Mentre le relazioni fondate sul munus sono inevitabilmente limitate al momento in cui avvengono, le relazioni fondate sul donum sono in grado di superare i limiti spazio-temporali che connotano la condizione umana e di creare legami tra le generazioni attraverso l’arte. Le opere d’arte, in tutte le loro forme – musica, pittura, scultura, architettura, letteratura – sono lasciti di bellezza e di armonia aggiunte dagli esseri umani alla bellezza e all’armonia originarie del mondo, arricchiti da ogni generazione e tramandati sotto forma di dono inevitabilmente gratuito alle generazioni successive, fino a quando la modernità ha trasformato l’arte da dono in merce, sottoponendola, come tutte le merci, alle regole della pubblicità, del prezzo, del profitto e della deperibilità.

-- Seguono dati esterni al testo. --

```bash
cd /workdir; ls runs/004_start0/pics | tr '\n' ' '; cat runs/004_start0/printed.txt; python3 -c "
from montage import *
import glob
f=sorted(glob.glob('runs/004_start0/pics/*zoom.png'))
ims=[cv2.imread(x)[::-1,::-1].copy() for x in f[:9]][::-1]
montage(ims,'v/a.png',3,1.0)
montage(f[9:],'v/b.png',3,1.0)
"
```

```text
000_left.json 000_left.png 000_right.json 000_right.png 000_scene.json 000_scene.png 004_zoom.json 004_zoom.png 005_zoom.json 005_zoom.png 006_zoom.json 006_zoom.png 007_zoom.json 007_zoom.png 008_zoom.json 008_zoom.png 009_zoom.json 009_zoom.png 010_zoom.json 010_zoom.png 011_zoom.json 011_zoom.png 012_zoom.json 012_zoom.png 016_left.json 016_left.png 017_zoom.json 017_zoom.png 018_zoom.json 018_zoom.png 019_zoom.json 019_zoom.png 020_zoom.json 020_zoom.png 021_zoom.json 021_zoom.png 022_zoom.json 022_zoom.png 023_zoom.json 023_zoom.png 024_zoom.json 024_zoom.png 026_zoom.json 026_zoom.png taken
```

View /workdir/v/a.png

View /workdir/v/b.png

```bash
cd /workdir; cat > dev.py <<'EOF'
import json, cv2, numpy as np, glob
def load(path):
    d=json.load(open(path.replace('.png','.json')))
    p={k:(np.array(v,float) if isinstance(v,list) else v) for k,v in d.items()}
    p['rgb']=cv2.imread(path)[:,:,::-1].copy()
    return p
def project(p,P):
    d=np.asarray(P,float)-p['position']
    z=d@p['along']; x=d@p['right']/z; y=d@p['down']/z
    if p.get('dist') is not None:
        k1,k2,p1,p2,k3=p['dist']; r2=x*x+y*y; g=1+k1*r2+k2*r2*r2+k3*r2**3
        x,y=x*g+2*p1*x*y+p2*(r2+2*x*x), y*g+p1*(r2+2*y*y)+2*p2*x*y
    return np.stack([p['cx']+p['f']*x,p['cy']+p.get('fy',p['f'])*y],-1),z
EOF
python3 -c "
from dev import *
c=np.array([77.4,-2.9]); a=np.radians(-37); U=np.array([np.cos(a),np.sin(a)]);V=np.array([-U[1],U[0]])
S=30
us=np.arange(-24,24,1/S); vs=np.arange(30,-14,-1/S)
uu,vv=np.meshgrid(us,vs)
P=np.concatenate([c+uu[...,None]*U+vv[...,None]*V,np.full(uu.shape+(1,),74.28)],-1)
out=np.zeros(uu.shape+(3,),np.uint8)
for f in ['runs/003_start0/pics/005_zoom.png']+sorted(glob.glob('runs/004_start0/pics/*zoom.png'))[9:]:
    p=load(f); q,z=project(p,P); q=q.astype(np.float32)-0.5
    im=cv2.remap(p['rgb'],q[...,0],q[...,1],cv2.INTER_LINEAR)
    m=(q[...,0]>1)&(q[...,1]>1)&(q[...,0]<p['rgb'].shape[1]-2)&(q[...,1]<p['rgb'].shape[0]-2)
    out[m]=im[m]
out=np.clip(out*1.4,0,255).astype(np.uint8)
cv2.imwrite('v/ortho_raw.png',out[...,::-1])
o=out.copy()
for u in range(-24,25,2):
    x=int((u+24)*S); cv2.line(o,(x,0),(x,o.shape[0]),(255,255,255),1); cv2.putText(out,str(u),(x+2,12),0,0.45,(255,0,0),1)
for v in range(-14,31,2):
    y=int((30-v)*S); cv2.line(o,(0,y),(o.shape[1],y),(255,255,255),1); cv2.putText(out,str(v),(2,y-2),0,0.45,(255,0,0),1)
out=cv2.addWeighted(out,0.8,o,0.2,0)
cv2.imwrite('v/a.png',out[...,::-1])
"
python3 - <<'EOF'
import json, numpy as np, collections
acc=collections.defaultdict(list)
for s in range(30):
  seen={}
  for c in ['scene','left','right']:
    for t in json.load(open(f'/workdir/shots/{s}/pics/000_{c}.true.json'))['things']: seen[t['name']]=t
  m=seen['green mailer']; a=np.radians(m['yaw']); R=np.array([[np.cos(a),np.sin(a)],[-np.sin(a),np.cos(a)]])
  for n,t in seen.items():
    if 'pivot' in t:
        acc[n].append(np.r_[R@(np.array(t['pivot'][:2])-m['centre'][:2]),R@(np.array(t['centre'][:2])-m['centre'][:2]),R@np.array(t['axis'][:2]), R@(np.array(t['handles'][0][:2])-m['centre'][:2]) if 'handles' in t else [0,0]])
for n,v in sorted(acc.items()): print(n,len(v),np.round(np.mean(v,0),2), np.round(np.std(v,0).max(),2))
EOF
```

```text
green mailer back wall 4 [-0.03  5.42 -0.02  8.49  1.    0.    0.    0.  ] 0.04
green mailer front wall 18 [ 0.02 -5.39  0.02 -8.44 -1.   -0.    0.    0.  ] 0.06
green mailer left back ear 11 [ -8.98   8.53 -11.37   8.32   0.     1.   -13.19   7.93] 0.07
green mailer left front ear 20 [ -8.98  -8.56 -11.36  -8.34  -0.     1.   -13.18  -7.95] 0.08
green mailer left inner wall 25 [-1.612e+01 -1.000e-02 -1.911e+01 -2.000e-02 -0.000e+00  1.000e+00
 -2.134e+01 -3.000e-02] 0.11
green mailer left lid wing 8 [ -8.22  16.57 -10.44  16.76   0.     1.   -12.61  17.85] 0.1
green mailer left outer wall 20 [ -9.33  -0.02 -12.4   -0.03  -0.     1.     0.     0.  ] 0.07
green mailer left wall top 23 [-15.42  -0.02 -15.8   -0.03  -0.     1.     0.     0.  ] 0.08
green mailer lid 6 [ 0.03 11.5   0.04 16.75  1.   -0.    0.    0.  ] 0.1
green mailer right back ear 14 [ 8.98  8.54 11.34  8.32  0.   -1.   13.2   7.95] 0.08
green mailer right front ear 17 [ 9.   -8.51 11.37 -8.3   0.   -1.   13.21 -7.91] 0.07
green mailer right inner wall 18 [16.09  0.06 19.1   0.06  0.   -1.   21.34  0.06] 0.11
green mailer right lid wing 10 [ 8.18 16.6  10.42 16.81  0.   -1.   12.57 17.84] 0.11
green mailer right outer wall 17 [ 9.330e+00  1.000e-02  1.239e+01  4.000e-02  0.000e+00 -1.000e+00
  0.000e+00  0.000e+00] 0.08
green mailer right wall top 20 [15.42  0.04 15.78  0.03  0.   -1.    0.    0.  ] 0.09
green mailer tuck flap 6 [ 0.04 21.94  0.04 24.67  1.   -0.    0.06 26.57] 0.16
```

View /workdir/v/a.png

La spiritualità non coincide con la fede, ma ne è il presupposto. La fede è la manifestazione della spiritualità di chi crede in qualcosa che non è dimostrabile razionalmente. «Fede è sustanza di cose sperate / e argomento delle non parventi», ha scritto Dante nel canto XXII del Paradiso, ai versi 64-65. La spiritualità si manifesta anche senza la fede, ma senza spiritualità non c’è fede e la religione diventa un guscio vuoto, privo di vita. Oppure uno strumento di potere utilizzato per dominare e condizionare i comportamenti delle persone più deboli.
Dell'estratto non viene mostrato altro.